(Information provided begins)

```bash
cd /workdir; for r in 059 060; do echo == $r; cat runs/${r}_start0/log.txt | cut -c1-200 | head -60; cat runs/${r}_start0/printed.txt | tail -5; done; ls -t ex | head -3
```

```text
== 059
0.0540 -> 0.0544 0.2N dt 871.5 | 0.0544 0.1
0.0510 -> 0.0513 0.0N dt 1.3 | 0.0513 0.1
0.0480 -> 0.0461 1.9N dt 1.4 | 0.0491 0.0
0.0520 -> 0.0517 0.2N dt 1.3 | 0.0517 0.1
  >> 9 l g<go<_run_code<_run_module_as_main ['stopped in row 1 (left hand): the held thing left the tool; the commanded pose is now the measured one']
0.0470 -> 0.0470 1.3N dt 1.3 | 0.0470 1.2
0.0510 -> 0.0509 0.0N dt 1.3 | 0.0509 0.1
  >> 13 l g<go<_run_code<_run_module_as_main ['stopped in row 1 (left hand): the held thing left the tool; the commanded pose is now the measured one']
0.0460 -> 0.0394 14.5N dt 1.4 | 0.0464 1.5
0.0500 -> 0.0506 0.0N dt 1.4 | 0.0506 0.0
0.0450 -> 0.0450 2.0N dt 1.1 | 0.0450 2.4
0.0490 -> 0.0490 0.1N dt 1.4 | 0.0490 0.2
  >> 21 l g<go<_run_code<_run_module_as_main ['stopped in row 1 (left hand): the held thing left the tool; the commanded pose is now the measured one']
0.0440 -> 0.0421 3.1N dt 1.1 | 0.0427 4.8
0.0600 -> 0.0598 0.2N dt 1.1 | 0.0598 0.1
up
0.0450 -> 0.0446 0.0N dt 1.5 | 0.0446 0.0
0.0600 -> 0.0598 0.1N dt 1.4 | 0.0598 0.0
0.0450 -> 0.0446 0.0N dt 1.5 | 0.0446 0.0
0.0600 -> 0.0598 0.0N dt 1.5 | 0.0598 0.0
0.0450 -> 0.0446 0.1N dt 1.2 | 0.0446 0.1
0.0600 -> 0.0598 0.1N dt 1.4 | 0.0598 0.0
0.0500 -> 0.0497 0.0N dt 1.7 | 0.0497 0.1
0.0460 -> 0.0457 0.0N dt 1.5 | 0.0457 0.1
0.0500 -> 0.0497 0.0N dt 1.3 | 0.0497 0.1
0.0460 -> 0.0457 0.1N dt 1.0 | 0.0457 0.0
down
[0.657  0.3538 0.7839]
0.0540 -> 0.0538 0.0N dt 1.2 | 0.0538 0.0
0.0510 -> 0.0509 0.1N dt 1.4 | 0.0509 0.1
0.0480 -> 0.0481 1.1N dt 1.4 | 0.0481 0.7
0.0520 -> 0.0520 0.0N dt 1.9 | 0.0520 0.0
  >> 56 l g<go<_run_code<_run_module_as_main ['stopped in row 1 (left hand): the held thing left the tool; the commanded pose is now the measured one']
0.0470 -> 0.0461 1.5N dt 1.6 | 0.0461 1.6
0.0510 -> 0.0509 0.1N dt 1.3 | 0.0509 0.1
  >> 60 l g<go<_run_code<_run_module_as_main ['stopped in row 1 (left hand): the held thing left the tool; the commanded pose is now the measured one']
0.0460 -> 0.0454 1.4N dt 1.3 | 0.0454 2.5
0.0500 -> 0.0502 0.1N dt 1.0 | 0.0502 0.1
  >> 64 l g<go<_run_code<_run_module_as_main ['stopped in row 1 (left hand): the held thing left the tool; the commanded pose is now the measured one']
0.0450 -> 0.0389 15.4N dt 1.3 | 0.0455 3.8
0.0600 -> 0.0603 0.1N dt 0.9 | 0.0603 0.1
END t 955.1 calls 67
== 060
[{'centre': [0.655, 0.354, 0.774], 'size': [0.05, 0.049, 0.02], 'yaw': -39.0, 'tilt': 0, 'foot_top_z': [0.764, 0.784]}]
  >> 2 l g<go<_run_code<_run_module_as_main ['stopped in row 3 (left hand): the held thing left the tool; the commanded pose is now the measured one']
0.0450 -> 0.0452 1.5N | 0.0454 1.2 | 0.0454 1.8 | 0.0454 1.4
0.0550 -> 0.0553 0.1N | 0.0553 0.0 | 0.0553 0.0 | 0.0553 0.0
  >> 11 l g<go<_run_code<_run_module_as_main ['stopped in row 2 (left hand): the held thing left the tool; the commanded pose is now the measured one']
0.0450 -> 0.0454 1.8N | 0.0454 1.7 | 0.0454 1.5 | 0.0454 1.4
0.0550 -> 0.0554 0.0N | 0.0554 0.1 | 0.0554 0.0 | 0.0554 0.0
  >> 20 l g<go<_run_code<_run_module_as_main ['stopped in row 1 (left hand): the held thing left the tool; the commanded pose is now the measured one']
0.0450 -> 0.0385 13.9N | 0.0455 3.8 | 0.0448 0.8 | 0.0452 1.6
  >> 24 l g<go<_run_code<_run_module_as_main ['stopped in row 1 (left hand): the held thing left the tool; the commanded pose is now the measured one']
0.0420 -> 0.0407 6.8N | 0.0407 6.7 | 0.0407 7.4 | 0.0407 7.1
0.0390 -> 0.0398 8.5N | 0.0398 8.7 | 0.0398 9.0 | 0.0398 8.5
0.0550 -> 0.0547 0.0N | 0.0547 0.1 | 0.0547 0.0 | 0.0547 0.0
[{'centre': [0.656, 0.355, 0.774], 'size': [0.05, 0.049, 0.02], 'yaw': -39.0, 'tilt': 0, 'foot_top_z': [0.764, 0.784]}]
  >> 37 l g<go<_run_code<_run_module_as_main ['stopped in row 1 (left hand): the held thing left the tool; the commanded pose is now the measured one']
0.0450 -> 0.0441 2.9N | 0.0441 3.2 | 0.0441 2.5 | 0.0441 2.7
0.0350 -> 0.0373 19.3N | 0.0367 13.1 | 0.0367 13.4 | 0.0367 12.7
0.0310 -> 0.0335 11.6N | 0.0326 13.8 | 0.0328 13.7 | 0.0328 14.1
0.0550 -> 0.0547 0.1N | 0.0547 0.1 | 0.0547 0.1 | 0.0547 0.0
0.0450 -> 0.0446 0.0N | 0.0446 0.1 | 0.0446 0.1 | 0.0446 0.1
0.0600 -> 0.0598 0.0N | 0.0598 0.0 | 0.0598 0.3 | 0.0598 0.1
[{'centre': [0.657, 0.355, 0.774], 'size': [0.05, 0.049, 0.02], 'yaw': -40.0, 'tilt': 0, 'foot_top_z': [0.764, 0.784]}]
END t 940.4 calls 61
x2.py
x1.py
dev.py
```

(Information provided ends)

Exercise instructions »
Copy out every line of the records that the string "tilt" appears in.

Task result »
[{'centre': [0.655, 0.354, 0.774], 'size': [0.05, 0.049, 0.02], 'yaw': -39.0, 'tilt': 0, 'foot_top_z': [0.764, 0.784]}]
[{'centre': [0.656, 0.355, 0.774], 'size': [0.05, 0.049, 0.02], 'yaw': -39.0, 'tilt': 0, 'foot_top_z': [0.764, 0.784]}]
[{'centre': [0.657, 0.355, 0.774], 'size': [0.05, 0.049, 0.02], 'yaw': -40.0, 'tilt': 0, 'foot_top_z': [0.764, 0.784]}]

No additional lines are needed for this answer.